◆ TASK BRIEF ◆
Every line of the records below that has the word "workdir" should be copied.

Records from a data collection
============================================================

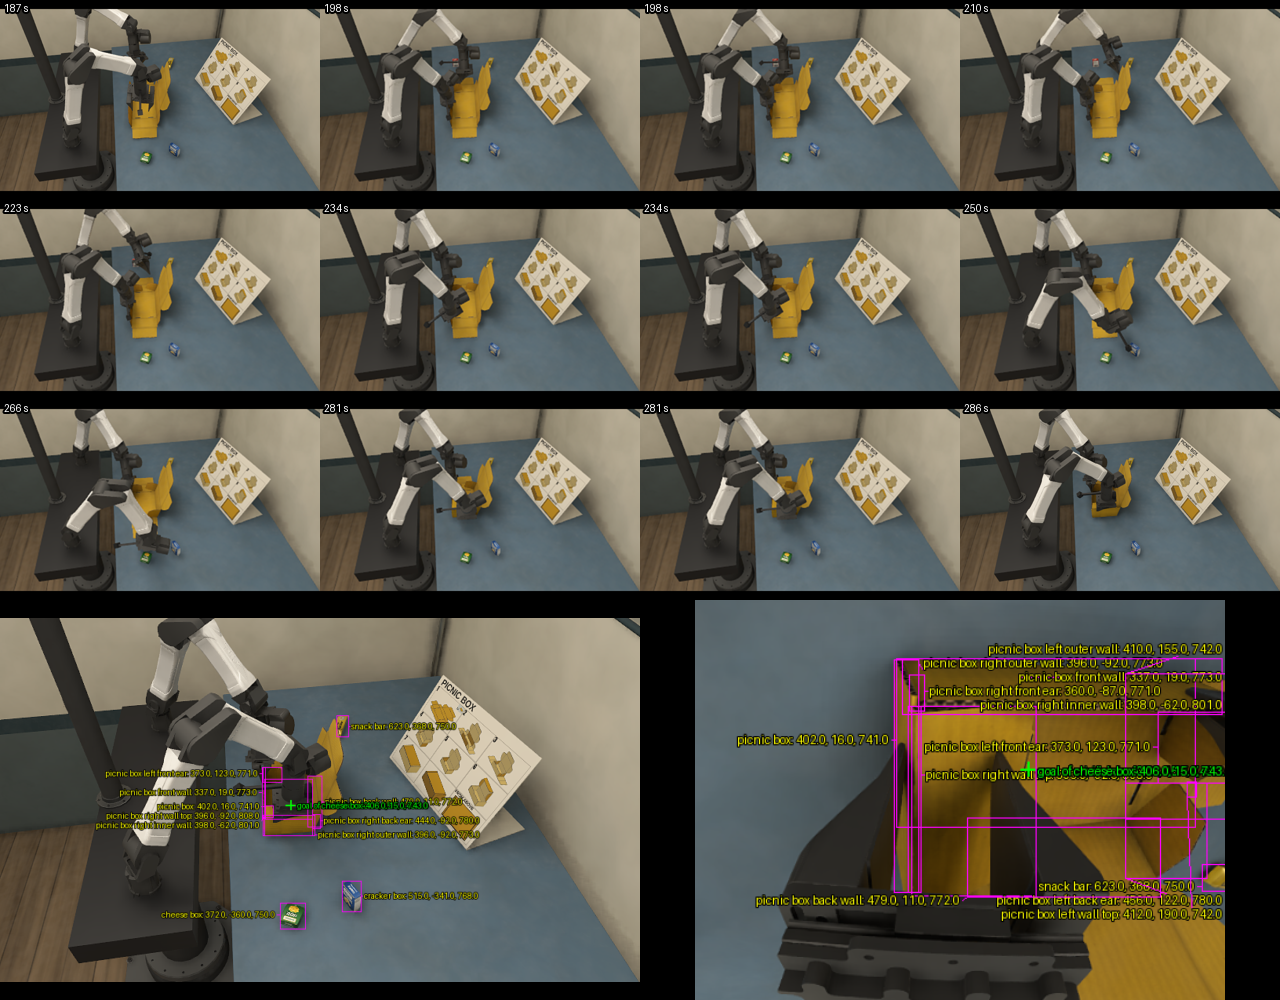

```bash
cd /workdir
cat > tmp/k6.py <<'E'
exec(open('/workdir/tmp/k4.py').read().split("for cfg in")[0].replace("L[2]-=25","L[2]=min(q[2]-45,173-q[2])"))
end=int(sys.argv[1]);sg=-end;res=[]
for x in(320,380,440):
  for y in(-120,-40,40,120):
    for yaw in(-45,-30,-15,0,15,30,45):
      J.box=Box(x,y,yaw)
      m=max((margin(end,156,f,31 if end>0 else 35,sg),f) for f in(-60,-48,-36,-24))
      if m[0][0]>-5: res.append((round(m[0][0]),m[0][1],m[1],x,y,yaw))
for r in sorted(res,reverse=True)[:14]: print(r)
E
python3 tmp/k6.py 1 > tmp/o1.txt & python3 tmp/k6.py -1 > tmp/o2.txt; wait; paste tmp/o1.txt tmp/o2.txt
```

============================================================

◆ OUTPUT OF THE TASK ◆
cd /workdir
exec(open('/workdir/tmp/k4.py').read().split("for cfg in")[0].replace("L[2]-=25","L[2]=min(q[2]-45,173-q[2])"))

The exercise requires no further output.